While all of these wines are sold as “alcohol free,” they in fact contain as much as one-half of one percent alcohol by volume. That may not seem like much, but it was enough for our cautious friend Jan to take a pass. So she made a big dent in my Lemon Zinger sun tea supply. We served it to her in our best Riedel wine glasses. Guess what? Those two still laughed like loons.

So all of this made me wonder: “just how do they make that stuff, anyway?” The answer surprised me, because the wine is not made without alcohol. That would be impossible, really, since alcohol is a by-product of the fermentation process that gives wine its character. Rather, the wine is made in the traditional way, and then the alcohol is extracted. Each of the wineries under discussion utilizes a different patented process.

The procedure for making Fre has a very fun-sounding name. It’s the “Spinning Cone Column.” Sounds like a ride at Great America. Ariel utilizes the more staid “Cold Filtration Process.” They do essentially the same thing in that they reduce the wine to a syrupy concentrate, remove the alcohol and then add water to bring it back to a drinkable concentration.

Fre claims that its method is superior because the spinning cones collect the wine’s “fragile aroma and flavor essences” at the beginning of the process and then reintroduces them later, after the alcohol is removed. Ariel’s process, also known as “reverse osmosis,” leaves the aromas and essences alone, and processes the whole shebang.

What does this stuff taste like? In the interest of the public good, I took it upon myself to buy a couple of bottles, give them a taste and report the results. Melanie and I purchased a bottle each of Fre Merlot and Ariel Blanc and proceeded to do something we would never normally do: taste wine in the middle of a work day.

We started with the Blanc. Ariel’s literature tells us that the wine is made with 85 percent premium Chardonnay and 15 percent White Riesling grapes. The tasting notes proclaim “floral aromas of lilacs and jasmine combined with peach, lavender and lychee.” Well, be that as it may, to me it tastes like a Tropical Fruit Life Saver. That’s not to say it’s bad. It’s not. I happen to love Tropical Fruit Life Savers. It’s just that it doesn’t taste like wine.
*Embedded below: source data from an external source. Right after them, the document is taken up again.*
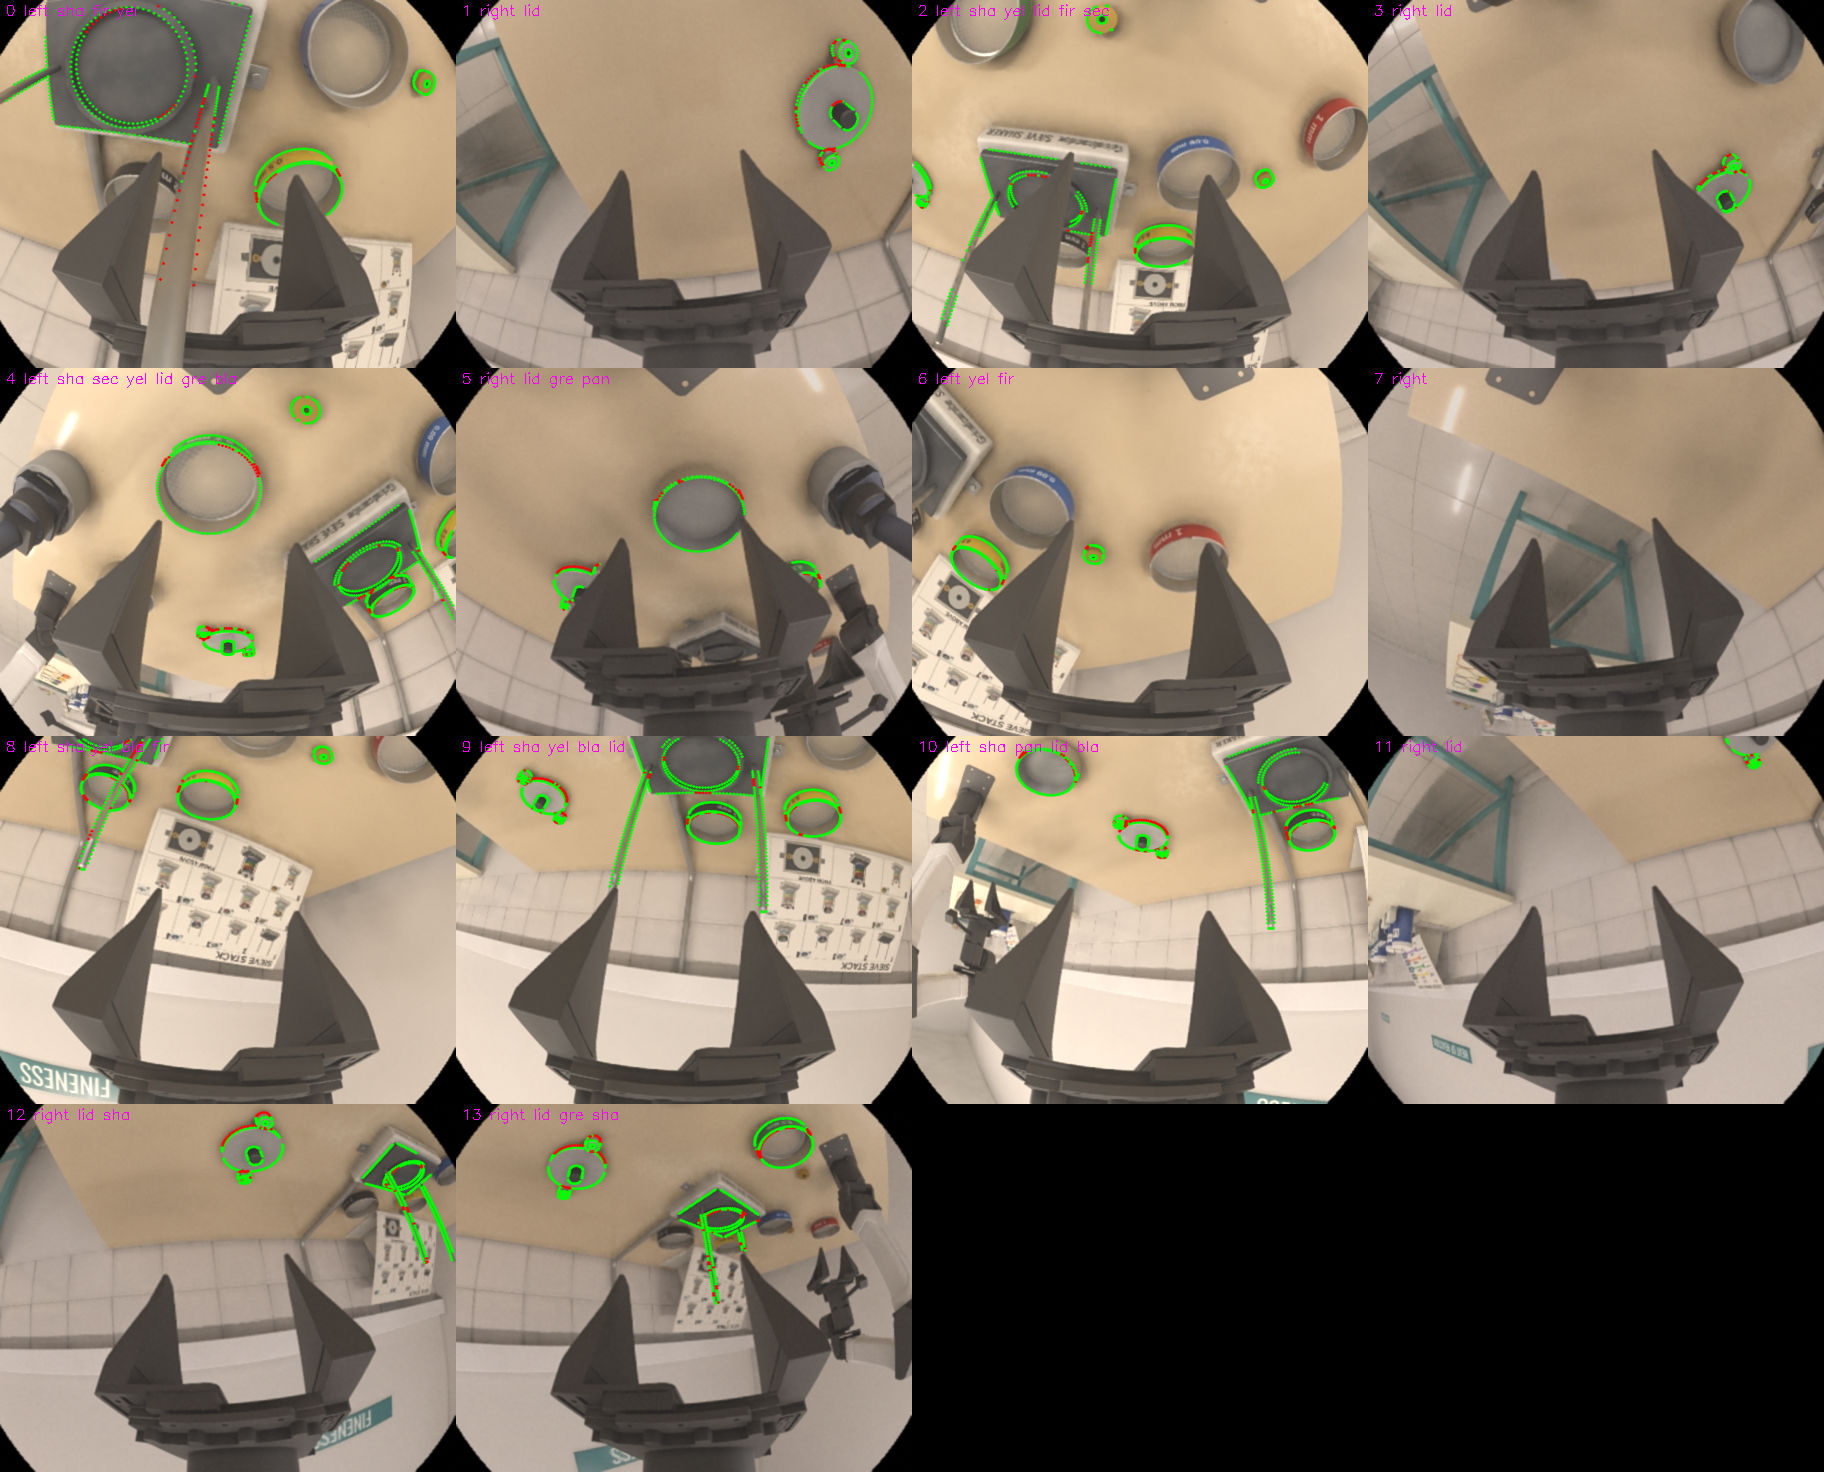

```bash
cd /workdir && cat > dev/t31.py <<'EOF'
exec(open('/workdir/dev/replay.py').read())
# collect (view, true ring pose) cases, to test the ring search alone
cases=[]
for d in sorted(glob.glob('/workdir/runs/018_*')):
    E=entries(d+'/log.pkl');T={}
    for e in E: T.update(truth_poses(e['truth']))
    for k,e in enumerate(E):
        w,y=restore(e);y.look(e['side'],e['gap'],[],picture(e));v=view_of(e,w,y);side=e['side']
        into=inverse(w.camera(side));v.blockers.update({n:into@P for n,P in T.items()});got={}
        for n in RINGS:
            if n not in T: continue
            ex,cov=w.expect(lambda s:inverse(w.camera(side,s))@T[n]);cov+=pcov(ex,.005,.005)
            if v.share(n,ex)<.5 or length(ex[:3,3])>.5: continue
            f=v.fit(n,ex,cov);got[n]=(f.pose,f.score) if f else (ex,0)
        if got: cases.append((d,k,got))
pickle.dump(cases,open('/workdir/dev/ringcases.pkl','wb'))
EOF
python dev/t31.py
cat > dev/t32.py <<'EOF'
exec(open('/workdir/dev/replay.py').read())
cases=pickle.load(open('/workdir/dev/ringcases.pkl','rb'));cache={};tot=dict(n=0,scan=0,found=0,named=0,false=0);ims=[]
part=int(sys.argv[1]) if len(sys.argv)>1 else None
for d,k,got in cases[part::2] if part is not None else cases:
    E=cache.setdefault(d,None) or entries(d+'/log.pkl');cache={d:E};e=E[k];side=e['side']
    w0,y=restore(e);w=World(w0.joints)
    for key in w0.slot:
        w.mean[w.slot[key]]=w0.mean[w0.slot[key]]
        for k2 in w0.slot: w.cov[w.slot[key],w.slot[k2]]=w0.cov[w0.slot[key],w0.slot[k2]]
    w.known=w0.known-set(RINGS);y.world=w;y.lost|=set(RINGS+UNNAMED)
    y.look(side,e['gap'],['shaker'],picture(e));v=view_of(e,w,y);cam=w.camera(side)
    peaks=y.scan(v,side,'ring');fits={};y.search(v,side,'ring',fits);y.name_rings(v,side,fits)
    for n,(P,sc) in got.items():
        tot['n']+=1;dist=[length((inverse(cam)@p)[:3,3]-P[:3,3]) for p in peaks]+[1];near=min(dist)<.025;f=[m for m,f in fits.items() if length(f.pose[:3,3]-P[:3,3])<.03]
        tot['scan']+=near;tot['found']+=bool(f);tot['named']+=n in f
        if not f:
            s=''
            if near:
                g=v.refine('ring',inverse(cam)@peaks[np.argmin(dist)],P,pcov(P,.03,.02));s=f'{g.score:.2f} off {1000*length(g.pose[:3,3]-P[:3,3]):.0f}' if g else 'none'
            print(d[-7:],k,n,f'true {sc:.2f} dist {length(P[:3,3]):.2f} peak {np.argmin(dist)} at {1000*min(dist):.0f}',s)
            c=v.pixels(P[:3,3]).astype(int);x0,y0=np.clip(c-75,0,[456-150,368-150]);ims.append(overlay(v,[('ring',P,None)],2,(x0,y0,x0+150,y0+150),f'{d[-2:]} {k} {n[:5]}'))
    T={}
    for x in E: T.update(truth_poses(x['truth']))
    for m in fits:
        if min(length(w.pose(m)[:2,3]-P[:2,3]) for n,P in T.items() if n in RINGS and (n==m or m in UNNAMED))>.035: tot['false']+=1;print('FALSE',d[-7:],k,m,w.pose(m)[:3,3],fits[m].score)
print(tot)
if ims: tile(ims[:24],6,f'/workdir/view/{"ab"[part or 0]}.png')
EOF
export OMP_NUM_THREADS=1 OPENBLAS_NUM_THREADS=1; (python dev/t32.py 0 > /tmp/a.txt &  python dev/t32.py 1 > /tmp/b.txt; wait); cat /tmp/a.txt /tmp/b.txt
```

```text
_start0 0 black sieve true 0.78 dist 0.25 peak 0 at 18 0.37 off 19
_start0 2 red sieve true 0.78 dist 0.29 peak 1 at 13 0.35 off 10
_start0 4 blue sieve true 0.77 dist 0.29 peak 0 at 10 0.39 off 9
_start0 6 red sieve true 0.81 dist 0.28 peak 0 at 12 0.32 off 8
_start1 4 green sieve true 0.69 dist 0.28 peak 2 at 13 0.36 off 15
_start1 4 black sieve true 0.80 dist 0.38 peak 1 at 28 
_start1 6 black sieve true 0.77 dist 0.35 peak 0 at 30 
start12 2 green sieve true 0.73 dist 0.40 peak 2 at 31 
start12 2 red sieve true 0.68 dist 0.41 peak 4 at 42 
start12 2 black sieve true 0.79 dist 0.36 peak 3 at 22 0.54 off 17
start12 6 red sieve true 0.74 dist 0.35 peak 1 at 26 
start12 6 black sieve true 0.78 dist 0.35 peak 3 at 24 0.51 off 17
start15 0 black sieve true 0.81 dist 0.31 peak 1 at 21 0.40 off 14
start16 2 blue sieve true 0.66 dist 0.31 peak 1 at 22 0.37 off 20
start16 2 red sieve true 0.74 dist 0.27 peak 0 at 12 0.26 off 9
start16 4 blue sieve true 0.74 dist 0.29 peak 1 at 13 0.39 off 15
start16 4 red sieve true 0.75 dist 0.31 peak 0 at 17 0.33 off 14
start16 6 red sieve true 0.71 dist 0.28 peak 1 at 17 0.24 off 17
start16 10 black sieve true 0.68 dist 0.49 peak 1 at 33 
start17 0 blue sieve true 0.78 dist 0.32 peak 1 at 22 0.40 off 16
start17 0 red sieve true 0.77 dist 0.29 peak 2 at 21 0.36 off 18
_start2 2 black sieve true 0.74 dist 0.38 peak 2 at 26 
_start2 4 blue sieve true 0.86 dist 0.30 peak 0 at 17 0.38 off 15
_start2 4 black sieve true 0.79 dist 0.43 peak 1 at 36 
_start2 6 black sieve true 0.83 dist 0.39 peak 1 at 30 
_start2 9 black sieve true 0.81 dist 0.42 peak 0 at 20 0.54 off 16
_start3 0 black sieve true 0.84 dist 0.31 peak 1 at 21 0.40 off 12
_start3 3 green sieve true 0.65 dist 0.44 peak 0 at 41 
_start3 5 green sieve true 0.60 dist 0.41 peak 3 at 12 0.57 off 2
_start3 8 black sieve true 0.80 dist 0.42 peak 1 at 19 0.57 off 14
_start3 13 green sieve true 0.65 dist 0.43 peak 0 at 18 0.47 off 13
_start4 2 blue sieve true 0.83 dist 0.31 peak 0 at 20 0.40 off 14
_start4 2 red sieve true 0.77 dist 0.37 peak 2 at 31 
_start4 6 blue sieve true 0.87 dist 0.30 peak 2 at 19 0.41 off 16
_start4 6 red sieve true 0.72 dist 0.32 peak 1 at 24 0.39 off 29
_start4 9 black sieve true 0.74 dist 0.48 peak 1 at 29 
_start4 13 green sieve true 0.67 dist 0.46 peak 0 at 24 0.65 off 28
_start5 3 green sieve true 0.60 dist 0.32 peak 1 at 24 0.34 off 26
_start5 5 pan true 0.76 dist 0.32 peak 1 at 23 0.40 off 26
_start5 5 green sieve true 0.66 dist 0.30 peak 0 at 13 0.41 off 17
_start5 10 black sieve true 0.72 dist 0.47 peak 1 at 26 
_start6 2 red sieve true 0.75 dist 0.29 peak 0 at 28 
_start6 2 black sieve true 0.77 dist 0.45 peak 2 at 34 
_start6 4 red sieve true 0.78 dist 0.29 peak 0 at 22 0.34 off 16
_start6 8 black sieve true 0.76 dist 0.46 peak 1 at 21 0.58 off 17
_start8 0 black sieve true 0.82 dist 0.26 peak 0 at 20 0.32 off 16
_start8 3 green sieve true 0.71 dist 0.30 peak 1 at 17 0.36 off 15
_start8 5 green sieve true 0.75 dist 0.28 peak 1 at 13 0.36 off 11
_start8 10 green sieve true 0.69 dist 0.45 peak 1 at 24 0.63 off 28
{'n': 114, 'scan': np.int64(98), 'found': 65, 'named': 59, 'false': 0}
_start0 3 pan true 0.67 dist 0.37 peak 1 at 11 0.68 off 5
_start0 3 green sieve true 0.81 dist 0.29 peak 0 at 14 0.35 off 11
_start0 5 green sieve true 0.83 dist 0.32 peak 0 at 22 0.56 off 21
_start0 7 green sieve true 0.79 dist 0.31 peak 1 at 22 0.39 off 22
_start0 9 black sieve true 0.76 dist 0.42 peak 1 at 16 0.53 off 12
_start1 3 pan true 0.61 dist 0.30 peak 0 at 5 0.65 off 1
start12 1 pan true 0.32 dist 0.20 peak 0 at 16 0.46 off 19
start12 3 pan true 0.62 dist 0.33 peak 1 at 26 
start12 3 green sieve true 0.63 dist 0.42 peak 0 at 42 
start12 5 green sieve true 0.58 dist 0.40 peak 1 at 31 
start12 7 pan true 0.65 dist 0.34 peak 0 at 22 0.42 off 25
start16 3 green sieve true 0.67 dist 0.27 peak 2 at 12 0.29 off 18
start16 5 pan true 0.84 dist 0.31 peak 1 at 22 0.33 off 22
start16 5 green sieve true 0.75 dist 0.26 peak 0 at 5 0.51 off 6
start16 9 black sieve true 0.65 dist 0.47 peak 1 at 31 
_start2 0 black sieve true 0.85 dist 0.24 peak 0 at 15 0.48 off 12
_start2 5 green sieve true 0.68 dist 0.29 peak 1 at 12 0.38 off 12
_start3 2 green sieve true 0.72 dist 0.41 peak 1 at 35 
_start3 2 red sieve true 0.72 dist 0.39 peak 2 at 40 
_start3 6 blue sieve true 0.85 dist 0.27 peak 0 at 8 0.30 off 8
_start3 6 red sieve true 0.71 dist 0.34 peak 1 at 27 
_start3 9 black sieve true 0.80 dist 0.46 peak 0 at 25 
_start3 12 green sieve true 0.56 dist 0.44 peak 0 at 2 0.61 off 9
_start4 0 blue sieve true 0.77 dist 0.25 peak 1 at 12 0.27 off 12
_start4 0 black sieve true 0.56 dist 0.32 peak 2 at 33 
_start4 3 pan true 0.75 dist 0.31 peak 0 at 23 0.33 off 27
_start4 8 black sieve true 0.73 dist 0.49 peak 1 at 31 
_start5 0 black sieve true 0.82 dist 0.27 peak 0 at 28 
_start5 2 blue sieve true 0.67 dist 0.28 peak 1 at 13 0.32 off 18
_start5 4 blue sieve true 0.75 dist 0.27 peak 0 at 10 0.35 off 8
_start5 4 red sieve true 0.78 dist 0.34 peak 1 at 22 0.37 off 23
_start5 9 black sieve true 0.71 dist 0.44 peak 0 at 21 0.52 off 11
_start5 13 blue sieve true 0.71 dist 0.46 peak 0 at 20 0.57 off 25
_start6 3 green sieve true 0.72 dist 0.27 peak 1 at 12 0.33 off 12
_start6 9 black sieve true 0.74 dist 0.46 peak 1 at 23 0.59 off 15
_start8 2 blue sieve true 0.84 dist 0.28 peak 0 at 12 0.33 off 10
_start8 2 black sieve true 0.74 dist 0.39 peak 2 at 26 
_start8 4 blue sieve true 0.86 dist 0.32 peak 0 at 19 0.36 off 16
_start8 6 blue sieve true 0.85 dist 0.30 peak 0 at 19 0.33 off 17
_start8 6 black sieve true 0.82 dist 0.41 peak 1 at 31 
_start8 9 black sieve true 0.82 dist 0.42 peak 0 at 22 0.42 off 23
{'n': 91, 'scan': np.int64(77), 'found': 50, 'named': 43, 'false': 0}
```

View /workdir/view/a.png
Next we tried the Merlot. During the processing of this wine, unfermented juice is added to the product after the de-alcohol process “to help retain the texture of wine and its varietal character.” I hate to say it, but this stuff has none of the texture of wine or any varietal character whatsoever. Again, it’s not that it’s bad; it just lacks the depth of flavor and nuance that is present in traditional wine.

I’m sure that these products have their place. Recently, it has been shown that alcohol-free wine has all the touted benefits of regular wine, and certainly, the fact that it has about half the calories doesn’t hurt either. And if you need to limit your intake of alcohol for medical or other reasons, I suppose it’s a reasonable alternative.

But if it were me, I would probably reach for a glass of Welch’s Grape Juice. It also comes in red and white, but doesn’t pretend to be something it’s not. Or I’d see if there’s any Lemon Zinger left.